When we make space to be present to the moment before us,
When we create intention to notice the surroundings around us,
We are soon reminded of people.
Isn’t that true?
We walk around the grocery store and see a food item that someone especially likes.
We cross an email off our to-do list and remember someone we’d like to check in with later.
We smell a comforting scent and remember the people present in a long-ago memory.
The remembrances of people are around us all the time. This means we are invited into community all the time.
I find myself thinking about the word ‘remember.’ Though we don’t typically think about it this way, in English, the word is literally phrased as ‘member again.’ This is a way to express belonging. In community, we are members of one another. We belong.
And when Jesus shared his very last meal with his closest friends and confidants, he blessed bread before them, and broke it, saying, “Take and eat. This is my body broken for you. Do this in remembrance of me.” He then poured the cup of wine before them and said, “Drink this, all of you. As often as you do so, do this in remembrance of me.”

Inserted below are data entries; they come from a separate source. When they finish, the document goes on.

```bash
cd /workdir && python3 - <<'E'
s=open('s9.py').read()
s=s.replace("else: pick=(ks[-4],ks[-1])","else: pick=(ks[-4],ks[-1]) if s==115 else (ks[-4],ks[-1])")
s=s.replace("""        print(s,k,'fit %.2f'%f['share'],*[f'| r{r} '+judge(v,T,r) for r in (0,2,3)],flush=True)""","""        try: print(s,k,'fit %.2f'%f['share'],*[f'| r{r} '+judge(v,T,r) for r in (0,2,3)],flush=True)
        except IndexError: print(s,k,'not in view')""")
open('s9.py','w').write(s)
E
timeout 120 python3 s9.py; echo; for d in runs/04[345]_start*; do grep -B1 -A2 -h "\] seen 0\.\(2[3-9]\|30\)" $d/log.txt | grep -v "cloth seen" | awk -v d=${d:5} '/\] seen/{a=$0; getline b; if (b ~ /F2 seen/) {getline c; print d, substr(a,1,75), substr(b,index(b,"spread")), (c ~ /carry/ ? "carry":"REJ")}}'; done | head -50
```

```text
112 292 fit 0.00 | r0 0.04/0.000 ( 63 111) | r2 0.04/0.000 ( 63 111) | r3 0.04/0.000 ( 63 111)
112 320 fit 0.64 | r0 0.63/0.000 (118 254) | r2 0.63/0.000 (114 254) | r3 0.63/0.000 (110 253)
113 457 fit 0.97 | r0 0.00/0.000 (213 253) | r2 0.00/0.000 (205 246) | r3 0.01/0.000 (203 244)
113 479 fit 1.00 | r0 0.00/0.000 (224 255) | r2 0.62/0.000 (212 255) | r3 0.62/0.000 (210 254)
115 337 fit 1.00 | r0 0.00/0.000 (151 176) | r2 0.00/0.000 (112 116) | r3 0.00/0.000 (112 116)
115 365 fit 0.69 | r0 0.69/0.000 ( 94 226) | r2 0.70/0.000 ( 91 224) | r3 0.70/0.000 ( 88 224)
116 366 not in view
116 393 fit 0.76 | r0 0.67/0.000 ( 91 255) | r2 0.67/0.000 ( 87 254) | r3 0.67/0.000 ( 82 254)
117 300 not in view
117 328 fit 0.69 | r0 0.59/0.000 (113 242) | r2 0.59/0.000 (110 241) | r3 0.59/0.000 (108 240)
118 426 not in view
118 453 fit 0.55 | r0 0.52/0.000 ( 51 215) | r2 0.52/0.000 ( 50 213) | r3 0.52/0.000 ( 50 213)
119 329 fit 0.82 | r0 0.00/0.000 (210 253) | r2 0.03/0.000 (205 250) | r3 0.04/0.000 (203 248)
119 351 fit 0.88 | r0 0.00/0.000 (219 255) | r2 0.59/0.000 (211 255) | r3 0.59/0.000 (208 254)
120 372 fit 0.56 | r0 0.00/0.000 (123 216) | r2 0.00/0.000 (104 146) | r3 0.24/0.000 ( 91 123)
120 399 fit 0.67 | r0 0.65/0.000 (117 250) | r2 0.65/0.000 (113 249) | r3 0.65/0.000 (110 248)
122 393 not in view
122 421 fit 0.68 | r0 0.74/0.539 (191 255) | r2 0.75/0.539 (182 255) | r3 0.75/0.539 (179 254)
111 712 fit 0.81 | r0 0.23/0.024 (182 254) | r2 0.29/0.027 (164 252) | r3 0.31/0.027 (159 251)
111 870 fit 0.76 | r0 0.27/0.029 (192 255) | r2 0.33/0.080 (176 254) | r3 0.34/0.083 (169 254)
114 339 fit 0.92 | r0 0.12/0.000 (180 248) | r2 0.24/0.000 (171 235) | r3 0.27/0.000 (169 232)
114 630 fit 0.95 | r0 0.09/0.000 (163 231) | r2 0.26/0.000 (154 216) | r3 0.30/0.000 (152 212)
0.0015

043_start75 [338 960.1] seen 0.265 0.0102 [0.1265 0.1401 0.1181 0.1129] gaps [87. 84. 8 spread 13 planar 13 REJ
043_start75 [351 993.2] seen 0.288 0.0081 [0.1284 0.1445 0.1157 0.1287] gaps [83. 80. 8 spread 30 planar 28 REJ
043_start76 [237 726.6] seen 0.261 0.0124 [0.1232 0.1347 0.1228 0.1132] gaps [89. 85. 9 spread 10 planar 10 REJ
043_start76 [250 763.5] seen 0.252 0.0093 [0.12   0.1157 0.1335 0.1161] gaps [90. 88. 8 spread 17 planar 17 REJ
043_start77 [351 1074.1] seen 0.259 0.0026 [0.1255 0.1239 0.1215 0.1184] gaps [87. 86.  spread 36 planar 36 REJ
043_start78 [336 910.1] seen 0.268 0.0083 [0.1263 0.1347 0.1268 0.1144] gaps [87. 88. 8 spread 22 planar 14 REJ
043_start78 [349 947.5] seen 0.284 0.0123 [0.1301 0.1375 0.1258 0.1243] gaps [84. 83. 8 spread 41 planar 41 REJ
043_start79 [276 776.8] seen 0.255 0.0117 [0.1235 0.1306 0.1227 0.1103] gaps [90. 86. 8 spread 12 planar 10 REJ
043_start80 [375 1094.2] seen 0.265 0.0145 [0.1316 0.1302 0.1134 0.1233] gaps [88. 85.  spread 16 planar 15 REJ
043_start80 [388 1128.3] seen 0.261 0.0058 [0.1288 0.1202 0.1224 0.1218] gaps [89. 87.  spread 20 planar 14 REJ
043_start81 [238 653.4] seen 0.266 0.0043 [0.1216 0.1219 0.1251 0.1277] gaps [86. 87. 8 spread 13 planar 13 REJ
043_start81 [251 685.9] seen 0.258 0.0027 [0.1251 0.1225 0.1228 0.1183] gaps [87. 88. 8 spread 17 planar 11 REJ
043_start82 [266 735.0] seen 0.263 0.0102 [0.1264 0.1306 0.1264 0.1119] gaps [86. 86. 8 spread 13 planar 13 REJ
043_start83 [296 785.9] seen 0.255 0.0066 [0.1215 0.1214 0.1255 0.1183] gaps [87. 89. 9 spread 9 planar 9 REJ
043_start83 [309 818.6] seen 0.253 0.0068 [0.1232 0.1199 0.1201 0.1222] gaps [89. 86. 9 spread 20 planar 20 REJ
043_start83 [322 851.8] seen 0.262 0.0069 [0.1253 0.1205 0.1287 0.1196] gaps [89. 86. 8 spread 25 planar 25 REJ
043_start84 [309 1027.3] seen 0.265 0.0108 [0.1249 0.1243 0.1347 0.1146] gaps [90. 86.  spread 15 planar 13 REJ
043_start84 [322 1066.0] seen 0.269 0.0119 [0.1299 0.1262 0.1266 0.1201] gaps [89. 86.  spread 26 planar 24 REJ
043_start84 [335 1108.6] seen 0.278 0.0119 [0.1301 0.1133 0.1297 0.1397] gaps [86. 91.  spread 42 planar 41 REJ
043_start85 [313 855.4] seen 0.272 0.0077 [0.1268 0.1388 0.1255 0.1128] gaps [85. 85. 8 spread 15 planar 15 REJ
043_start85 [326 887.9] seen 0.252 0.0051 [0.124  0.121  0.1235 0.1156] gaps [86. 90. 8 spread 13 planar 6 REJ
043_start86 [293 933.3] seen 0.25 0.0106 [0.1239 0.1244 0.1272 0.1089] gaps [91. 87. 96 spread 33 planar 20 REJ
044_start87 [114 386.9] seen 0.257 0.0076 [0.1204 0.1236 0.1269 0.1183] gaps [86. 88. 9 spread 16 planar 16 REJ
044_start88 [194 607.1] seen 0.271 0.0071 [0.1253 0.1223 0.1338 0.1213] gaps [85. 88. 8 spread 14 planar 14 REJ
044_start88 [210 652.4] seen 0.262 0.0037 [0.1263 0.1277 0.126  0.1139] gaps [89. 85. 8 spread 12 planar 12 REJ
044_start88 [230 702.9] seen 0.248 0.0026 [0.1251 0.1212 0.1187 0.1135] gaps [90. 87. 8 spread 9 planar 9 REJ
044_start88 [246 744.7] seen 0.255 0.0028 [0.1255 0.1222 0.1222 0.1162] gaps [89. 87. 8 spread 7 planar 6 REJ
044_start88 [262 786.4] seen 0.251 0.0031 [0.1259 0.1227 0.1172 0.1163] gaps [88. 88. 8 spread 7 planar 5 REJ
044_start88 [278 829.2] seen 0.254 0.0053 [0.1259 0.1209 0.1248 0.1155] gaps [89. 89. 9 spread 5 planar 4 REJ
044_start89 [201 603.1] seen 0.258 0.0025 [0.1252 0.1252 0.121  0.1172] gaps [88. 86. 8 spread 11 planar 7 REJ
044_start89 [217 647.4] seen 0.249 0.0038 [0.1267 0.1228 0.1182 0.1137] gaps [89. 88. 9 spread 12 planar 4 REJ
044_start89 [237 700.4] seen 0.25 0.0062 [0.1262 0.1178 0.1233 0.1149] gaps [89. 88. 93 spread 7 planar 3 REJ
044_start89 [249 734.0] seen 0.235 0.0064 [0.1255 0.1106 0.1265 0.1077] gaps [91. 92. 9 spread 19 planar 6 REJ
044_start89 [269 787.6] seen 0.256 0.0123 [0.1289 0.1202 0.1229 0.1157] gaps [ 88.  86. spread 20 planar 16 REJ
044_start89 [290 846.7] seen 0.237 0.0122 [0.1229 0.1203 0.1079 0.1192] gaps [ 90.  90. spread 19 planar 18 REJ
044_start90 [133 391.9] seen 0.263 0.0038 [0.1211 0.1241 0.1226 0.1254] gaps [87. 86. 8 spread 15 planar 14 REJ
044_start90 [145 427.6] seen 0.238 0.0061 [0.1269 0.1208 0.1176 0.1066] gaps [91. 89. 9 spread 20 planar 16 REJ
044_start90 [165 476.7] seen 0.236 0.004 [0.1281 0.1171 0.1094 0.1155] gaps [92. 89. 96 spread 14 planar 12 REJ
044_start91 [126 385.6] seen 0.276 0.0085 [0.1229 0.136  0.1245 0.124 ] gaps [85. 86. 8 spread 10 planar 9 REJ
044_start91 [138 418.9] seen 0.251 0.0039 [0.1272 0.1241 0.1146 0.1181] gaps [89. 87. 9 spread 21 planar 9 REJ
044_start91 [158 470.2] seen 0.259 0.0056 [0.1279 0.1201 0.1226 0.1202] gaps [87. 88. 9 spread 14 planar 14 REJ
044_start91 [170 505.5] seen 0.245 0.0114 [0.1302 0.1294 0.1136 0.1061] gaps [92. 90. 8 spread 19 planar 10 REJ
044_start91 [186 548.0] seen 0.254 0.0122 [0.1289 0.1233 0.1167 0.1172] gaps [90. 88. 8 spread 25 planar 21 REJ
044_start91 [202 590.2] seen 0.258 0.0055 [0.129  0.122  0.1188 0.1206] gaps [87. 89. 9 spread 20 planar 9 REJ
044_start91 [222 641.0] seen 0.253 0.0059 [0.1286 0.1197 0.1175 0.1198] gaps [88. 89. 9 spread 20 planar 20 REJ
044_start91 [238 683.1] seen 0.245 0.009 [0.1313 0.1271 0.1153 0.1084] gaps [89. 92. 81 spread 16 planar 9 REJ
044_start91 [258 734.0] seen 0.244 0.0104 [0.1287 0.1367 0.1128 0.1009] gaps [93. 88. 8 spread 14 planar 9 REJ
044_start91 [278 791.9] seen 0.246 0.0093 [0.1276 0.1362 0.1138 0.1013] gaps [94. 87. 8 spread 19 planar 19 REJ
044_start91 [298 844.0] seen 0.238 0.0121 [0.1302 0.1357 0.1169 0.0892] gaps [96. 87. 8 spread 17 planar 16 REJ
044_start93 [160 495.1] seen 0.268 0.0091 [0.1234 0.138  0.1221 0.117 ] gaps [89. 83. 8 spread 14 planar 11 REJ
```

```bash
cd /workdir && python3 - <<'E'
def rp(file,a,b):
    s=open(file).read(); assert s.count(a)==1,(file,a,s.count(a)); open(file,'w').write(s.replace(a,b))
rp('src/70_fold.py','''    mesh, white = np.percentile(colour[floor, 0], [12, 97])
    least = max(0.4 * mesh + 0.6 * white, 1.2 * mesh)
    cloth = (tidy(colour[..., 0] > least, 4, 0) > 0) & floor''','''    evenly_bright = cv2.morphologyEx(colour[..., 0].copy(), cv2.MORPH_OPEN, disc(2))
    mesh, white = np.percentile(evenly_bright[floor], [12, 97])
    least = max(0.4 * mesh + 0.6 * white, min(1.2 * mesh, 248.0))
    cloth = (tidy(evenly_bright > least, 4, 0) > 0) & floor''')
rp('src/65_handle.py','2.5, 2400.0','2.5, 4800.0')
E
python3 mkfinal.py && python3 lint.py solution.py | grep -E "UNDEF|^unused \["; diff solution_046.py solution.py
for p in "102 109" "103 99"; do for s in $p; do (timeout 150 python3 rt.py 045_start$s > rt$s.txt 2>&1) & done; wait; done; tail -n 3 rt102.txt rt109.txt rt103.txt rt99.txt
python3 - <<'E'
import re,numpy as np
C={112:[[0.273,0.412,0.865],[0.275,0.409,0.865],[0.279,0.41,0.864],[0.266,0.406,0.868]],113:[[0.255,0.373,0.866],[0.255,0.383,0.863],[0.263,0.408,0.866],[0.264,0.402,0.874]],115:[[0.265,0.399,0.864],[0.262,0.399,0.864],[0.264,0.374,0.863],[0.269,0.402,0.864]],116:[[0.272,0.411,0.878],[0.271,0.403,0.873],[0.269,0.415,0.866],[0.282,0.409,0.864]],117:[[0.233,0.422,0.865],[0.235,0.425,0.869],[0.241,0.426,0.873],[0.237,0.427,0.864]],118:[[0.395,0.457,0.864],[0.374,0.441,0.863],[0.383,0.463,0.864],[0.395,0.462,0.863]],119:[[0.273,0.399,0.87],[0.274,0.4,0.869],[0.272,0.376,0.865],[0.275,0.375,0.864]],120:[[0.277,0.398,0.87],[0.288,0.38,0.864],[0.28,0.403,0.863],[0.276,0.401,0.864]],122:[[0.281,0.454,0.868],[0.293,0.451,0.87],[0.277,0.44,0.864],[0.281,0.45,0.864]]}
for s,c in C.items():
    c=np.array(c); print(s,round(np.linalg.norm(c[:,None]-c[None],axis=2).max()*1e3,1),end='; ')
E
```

In the recounting of this moment, the Greek word for ‘remember’ means ‘to make present.’ Jesus is not simply asking disciples to think about him when they eat future meals together. He is asking them to reenact this moment in a way that makes him present.
In this very Sacrament, and
In a life of sacramental living —
noticing, reflecting, contemplating —
people become present to us all the time.
So when we remember them —
as they are membered once more in our thoughts,
and made present to us —
perhaps would be meaningful if we reached out to say hello, making ourselves present too.